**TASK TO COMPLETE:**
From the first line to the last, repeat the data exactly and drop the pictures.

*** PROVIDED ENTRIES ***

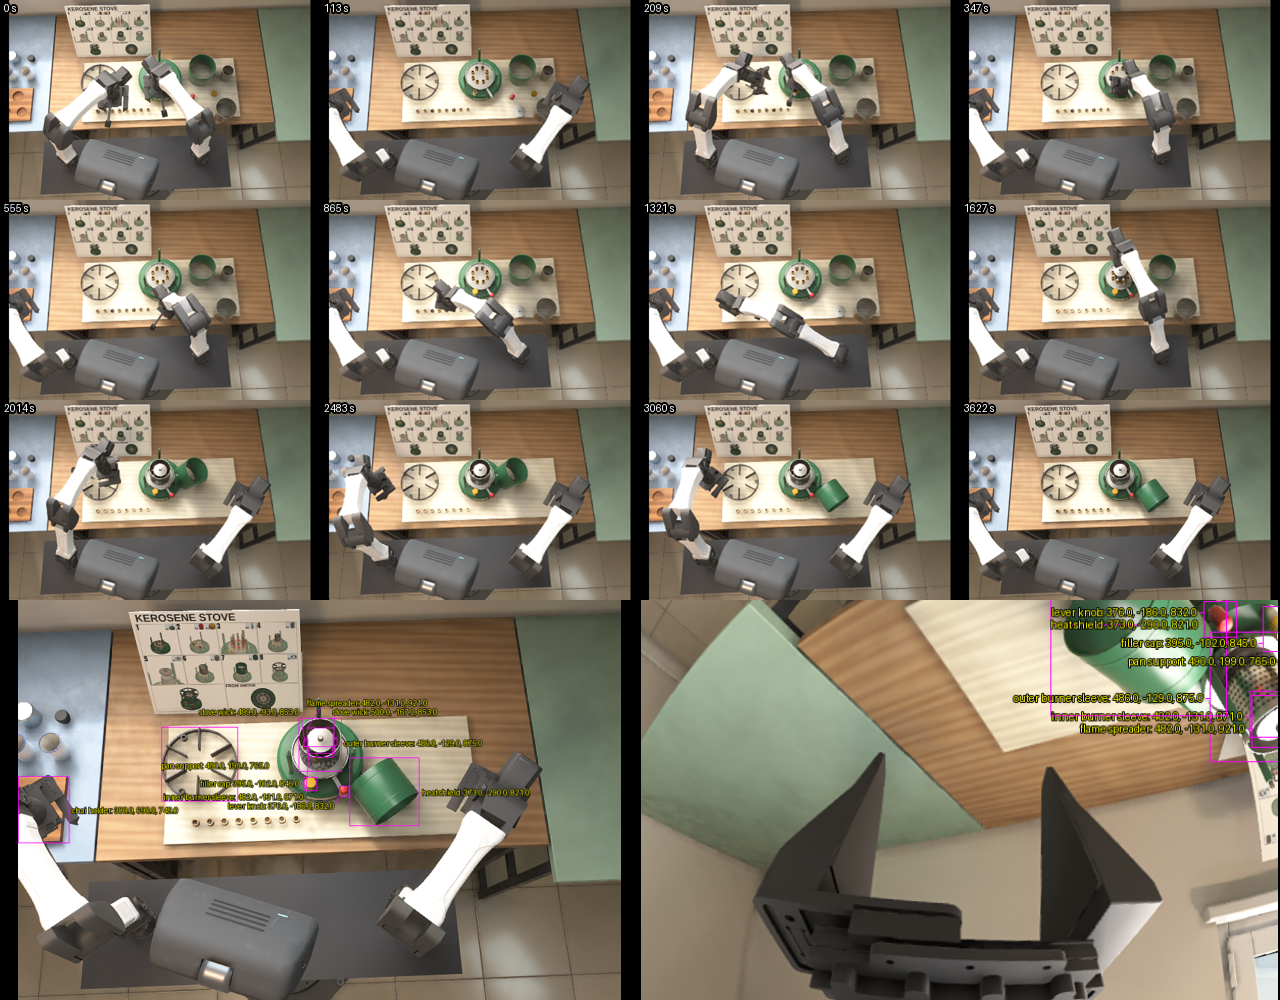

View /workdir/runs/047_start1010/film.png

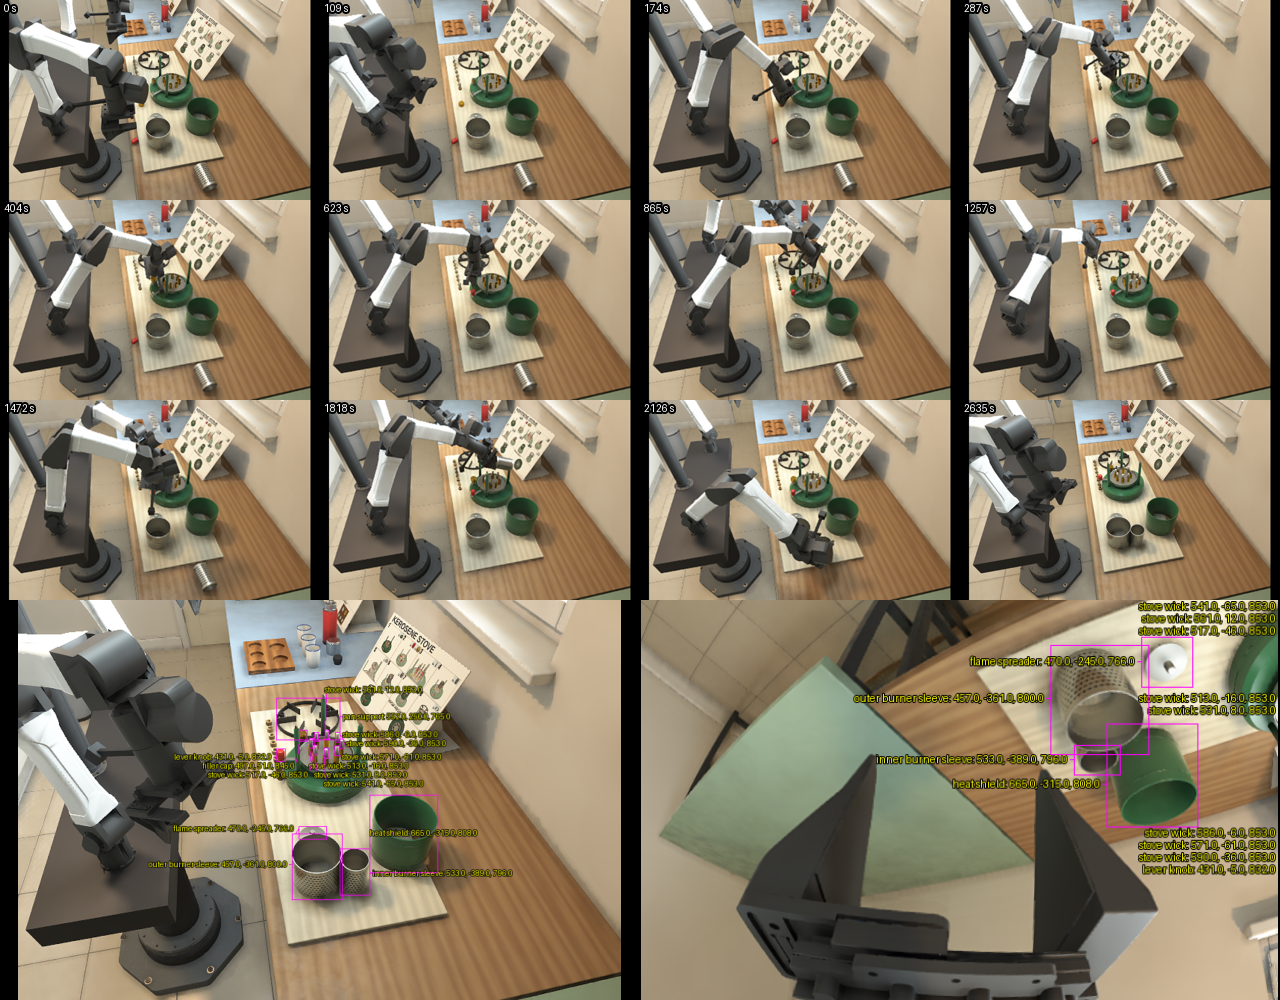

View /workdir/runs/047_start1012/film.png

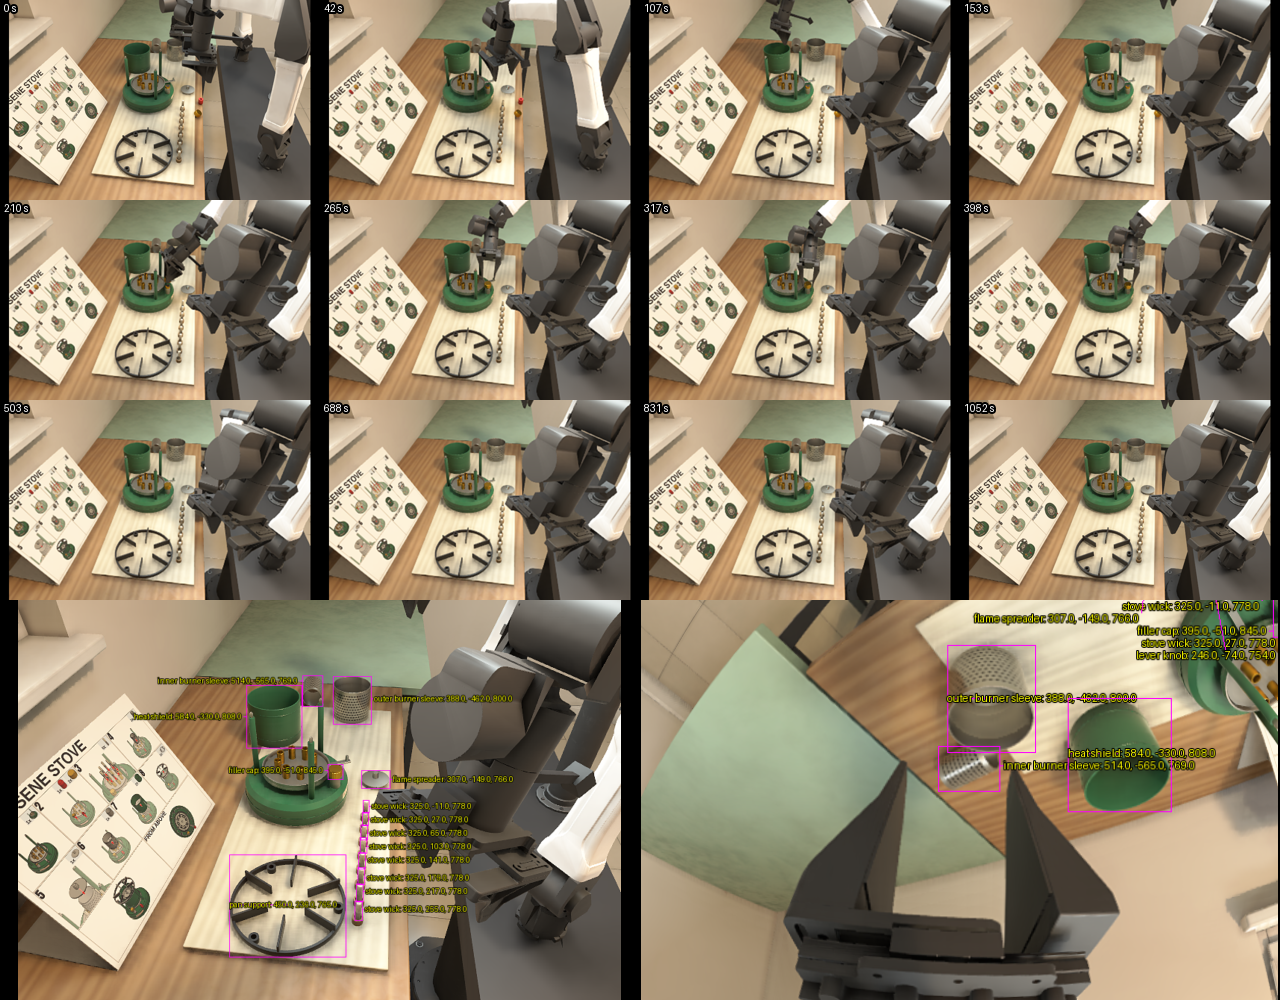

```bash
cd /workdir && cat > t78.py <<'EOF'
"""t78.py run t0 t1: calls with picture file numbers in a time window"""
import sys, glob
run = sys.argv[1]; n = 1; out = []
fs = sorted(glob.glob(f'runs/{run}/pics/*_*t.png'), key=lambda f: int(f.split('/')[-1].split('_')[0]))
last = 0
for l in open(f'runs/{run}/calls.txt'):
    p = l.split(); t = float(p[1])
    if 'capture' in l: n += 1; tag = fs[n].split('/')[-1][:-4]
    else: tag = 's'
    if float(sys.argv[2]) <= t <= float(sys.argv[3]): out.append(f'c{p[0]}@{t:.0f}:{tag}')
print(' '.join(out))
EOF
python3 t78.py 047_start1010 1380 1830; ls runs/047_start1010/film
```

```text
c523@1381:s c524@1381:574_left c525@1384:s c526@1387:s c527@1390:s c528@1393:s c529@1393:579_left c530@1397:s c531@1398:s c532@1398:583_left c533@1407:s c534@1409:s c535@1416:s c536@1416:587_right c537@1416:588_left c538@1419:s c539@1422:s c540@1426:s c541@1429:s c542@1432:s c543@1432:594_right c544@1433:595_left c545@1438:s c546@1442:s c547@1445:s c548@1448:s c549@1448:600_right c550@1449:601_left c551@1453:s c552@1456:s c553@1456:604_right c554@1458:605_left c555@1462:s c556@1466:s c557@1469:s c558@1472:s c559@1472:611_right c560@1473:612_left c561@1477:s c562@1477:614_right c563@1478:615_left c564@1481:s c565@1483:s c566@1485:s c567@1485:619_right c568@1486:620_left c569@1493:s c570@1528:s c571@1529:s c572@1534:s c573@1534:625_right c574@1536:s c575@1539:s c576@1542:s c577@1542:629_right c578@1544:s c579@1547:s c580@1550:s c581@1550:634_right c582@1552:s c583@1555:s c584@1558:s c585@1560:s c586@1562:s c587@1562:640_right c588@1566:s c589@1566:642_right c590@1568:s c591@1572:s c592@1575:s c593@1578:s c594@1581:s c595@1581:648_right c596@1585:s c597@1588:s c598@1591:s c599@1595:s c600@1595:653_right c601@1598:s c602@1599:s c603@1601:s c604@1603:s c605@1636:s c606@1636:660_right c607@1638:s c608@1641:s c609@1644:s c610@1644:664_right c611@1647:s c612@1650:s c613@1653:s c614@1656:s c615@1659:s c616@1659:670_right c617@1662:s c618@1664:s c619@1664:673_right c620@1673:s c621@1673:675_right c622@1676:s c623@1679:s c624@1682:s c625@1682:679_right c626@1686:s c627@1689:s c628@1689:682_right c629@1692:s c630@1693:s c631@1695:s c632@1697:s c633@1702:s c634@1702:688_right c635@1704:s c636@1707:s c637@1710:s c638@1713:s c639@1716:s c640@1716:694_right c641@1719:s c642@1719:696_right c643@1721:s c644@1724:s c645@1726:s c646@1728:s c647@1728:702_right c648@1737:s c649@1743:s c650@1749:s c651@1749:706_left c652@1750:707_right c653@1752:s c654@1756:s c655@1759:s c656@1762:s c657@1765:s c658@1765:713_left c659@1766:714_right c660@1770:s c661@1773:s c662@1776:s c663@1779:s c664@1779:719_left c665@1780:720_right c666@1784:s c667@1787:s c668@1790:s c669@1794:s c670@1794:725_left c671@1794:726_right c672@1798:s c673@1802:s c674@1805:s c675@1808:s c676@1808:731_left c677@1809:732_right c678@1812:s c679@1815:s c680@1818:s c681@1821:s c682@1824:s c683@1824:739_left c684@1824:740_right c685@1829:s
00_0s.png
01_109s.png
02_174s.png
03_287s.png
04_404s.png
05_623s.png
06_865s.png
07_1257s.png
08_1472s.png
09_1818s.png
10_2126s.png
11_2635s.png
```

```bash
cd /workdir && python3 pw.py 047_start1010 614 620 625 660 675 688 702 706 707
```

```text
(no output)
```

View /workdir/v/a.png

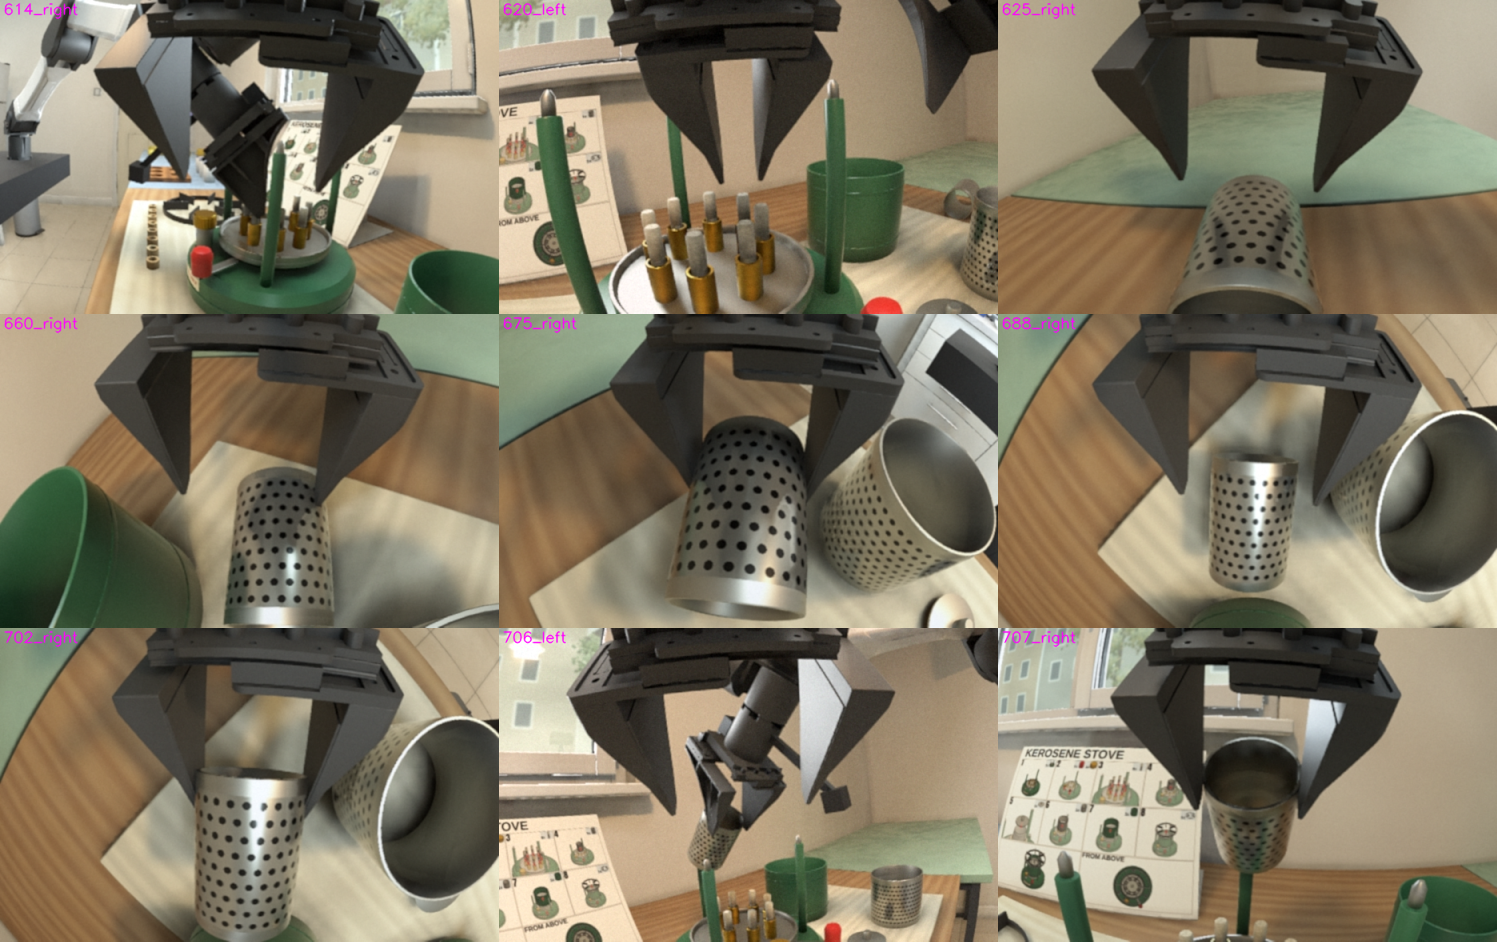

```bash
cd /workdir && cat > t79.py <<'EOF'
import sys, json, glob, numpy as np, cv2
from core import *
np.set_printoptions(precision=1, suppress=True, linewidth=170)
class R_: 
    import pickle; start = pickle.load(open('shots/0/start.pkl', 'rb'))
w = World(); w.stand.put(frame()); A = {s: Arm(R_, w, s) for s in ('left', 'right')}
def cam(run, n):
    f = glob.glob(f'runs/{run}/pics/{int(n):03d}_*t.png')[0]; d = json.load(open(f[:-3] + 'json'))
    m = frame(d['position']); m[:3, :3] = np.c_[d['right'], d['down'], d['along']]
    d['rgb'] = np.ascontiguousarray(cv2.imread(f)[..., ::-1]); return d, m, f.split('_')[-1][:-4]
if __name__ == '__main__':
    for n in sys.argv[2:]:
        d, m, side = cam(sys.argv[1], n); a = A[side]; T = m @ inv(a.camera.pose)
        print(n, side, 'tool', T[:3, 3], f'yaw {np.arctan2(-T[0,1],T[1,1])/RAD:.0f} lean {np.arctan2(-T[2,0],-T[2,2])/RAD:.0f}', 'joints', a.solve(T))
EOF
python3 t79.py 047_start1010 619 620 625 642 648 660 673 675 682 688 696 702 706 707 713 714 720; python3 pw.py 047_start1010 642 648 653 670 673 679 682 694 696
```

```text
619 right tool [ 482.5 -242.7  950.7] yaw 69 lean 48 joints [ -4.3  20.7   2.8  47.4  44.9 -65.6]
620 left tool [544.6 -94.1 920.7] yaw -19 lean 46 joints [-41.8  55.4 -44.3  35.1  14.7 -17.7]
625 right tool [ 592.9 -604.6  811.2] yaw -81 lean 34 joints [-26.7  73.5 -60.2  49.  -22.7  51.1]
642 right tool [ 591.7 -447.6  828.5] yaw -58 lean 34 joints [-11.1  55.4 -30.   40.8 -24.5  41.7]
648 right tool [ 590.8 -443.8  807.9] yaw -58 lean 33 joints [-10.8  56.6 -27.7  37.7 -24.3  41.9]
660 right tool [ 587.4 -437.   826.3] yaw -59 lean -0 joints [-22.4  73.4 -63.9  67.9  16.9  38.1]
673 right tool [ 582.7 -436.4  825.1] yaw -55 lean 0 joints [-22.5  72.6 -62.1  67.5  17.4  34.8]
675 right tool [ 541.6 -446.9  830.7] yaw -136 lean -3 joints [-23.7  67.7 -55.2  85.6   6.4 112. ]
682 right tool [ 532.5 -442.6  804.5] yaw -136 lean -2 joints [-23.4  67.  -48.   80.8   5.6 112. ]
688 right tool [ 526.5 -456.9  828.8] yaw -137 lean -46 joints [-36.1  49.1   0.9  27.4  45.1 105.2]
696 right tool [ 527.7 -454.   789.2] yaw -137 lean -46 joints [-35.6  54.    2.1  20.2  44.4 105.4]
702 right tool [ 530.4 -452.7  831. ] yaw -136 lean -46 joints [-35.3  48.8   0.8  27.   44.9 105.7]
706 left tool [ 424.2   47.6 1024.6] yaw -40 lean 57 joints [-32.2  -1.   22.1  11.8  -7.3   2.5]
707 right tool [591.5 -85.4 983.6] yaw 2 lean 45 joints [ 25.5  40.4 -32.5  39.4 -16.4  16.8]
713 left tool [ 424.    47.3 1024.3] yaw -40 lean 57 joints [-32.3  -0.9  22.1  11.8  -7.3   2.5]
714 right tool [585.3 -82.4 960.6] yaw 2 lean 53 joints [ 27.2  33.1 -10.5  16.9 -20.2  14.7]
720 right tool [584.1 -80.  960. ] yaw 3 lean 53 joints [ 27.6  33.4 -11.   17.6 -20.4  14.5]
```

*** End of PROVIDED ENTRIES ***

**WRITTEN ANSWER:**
View /workdir/runs/047_start1010/film.png


View /workdir/runs/047_start1012/film.png


```bash
cd /workdir && cat > t78.py <<'EOF'
"""t78.py run t0 t1: calls with picture file numbers in a time window"""
import sys, glob
run = sys.argv[1]; n = 1; out = []
fs = sorted(glob.glob(f'runs/{run}/pics/*_*t.png'), key=lambda f: int(f.split('/')[-1].split('_')[0]))
last = 0
for l in open(f'runs/{run}/calls.txt'):
    p = l.split(); t = float(p[1])
    if 'capture' in l: n += 1; tag = fs[n].split('/')[-1][:-4]
    else: tag = 's'
    if float(sys.argv[2]) <= t <= float(sys.argv[3]): out.append(f'c{p[0]}@{t:.0f}:{tag}')
print(' '.join(out))
EOF
python3 t78.py 047_start1010 1380 1830; ls runs/047_start1010/film
```

```text
c523@1381:s c524@1381:574_left c525@1384:s c526@1387:s c527@1390:s c528@1393:s c529@1393:579_left c530@1397:s c531@1398:s c532@1398:583_left c533@1407:s c534@1409:s c535@1416:s c536@1416:587_right c537@1416:588_left c538@1419:s c539@1422:s c540@1426:s c541@1429:s c542@1432:s c543@1432:594_right c544@1433:595_left c545@1438:s c546@1442:s c547@1445:s c548@1448:s c549@1448:600_right c550@1449:601_left c551@1453:s c552@1456:s c553@1456:604_right c554@1458:605_left c555@1462:s c556@1466:s c557@1469:s c558@1472:s c559@1472:611_right c560@1473:612_left c561@1477:s c562@1477:614_right c563@1478:615_left c564@1481:s c565@1483:s c566@1485:s c567@1485:619_right c568@1486:620_left c569@1493:s c570@1528:s c571@1529:s c572@1534:s c573@1534:625_right c574@1536:s c575@1539:s c576@1542:s c577@1542:629_right c578@1544:s c579@1547:s c580@1550:s c581@1550:634_right c582@1552:s c583@1555:s c584@1558:s c585@1560:s c586@1562:s c587@1562:640_right c588@1566:s c589@1566:642_right c590@1568:s c591@1572:s c592@1575:s c593@1578:s c594@1581:s c595@1581:648_right c596@1585:s c597@1588:s c598@1591:s c599@1595:s c600@1595:653_right c601@1598:s c602@1599:s c603@1601:s c604@1603:s c605@1636:s c606@1636:660_right c607@1638:s c608@1641:s c609@1644:s c610@1644:664_right c611@1647:s c612@1650:s c613@1653:s c614@1656:s c615@1659:s c616@1659:670_right c617@1662:s c618@1664:s c619@1664:673_right c620@1673:s c621@1673:675_right c622@1676:s c623@1679:s c624@1682:s c625@1682:679_right c626@1686:s c627@1689:s c628@1689:682_right c629@1692:s c630@1693:s c631@1695:s c632@1697:s c633@1702:s c634@1702:688_right c635@1704:s c636@1707:s c637@1710:s c638@1713:s c639@1716:s c640@1716:694_right c641@1719:s c642@1719:696_right c643@1721:s c644@1724:s c645@1726:s c646@1728:s c647@1728:702_right c648@1737:s c649@1743:s c650@1749:s c651@1749:706_left c652@1750:707_right c653@1752:s c654@1756:s c655@1759:s c656@1762:s c657@1765:s c658@1765:713_left c659@1766:714_right c660@1770:s c661@1773:s c662@1776:s c663@1779:s c664@1779:719_left c665@1780:720_right c666@1784:s c667@1787:s c668@1790:s c669@1794:s c670@1794:725_left c671@1794:726_right c672@1798:s c673@1802:s c674@1805:s c675@1808:s c676@1808:731_left c677@1809:732_right c678@1812:s c679@1815:s c680@1818:s c681@1821:s c682@1824:s c683@1824:739_left c684@1824:740_right c685@1829:s
00_0s.png
01_109s.png
02_174s.png
03_287s.png
04_404s.png
05_623s.png
06_865s.png
07_1257s.png
08_1472s.png
09_1818s.png
10_2126s.png
11_2635s.png
```

```bash
cd /workdir && python3 pw.py 047_start1010 614 620 625 660 675 688 702 706 707
```

```text
(no output)
```

View /workdir/v/a.png


```bash
cd /workdir && cat > t79.py <<'EOF'
import sys, json, glob, numpy as np, cv2
from core import *
np.set_printoptions(precision=1, suppress=True, linewidth=170)
class R_: 
    import pickle; start = pickle.load(open('shots/0/start.pkl', 'rb'))
w = World(); w.stand.put(frame()); A = {s: Arm(R_, w, s) for s in ('left', 'right')}
def cam(run, n):
    f = glob.glob(f'runs/{run}/pics/{int(n):03d}_*t.png')[0]; d = json.load(open(f[:-3] + 'json'))
    m = frame(d['position']); m[:3, :3] = np.c_[d['right'], d['down'], d['along']]
    d['rgb'] = np.ascontiguousarray(cv2.imread(f)[..., ::-1]); return d, m, f.split('_')[-1][:-4]
if __name__ == '__main__':
    for n in sys.argv[2:]:
        d, m, side = cam(sys.argv[1], n); a = A[side]; T = m @ inv(a.camera.pose)
        print(n, side, 'tool', T[:3, 3], f'yaw {np.arctan2(-T[0,1],T[1,1])/RAD:.0f} lean {np.arctan2(-T[2,0],-T[2,2])/RAD:.0f}', 'joints', a.solve(T))
EOF
python3 t79.py 047_start1010 619 620 625 642 648 660 673 675 682 688 696 702 706 707 713 714 720; python3 pw.py 047_start1010 642 648 653 670 673 679 682 694 696
```

```text
619 right tool [ 482.5 -242.7  950.7] yaw 69 lean 48 joints [ -4.3  20.7   2.8  47.4  44.9 -65.6]
620 left tool [544.6 -94.1 920.7] yaw -19 lean 46 joints [-41.8  55.4 -44.3  35.1  14.7 -17.7]
625 right tool [ 592.9 -604.6  811.2] yaw -81 lean 34 joints [-26.7  73.5 -60.2  49.  -22.7  51.1]
642 right tool [ 591.7 -447.6  828.5] yaw -58 lean 34 joints [-11.1  55.4 -30.   40.8 -24.5  41.7]
648 right tool [ 590.8 -443.8  807.9] yaw -58 lean 33 joints [-10.8  56.6 -27.7  37.7 -24.3  41.9]
660 right tool [ 587.4 -437.   826.3] yaw -59 lean -0 joints [-22.4  73.4 -63.9  67.9  16.9  38.1]
673 right tool [ 582.7 -436.4  825.1] yaw -55 lean 0 joints [-22.5  72.6 -62.1  67.5  17.4  34.8]
675 right tool [ 541.6 -446.9  830.7] yaw -136 lean -3 joints [-23.7  67.7 -55.2  85.6   6.4 112. ]
682 right tool [ 532.5 -442.6  804.5] yaw -136 lean -2 joints [-23.4  67.  -48.   80.8   5.6 112. ]
688 right tool [ 526.5 -456.9  828.8] yaw -137 lean -46 joints [-36.1  49.1   0.9  27.4  45.1 105.2]
696 right tool [ 527.7 -454.   789.2] yaw -137 lean -46 joints [-35.6  54.    2.1  20.2  44.4 105.4]
702 right tool [ 530.4 -452.7  831. ] yaw -136 lean -46 joints [-35.3  48.8   0.8  27.   44.9 105.7]
706 left tool [ 424.2   47.6 1024.6] yaw -40 lean 57 joints [-32.2  -1.   22.1  11.8  -7.3   2.5]
707 right tool [591.5 -85.4 983.6] yaw 2 lean 45 joints [ 25.5  40.4 -32.5  39.4 -16.4  16.8]
713 left tool [ 424.    47.3 1024.3] yaw -40 lean 57 joints [-32.3  -0.9  22.1  11.8  -7.3   2.5]
714 right tool [585.3 -82.4 960.6] yaw 2 lean 53 joints [ 27.2  33.1 -10.5  16.9 -20.2  14.7]
720 right tool [584.1 -80.  960. ] yaw 3 lean 53 joints [ 27.6  33.4 -11.   17.6 -20.4  14.5]
```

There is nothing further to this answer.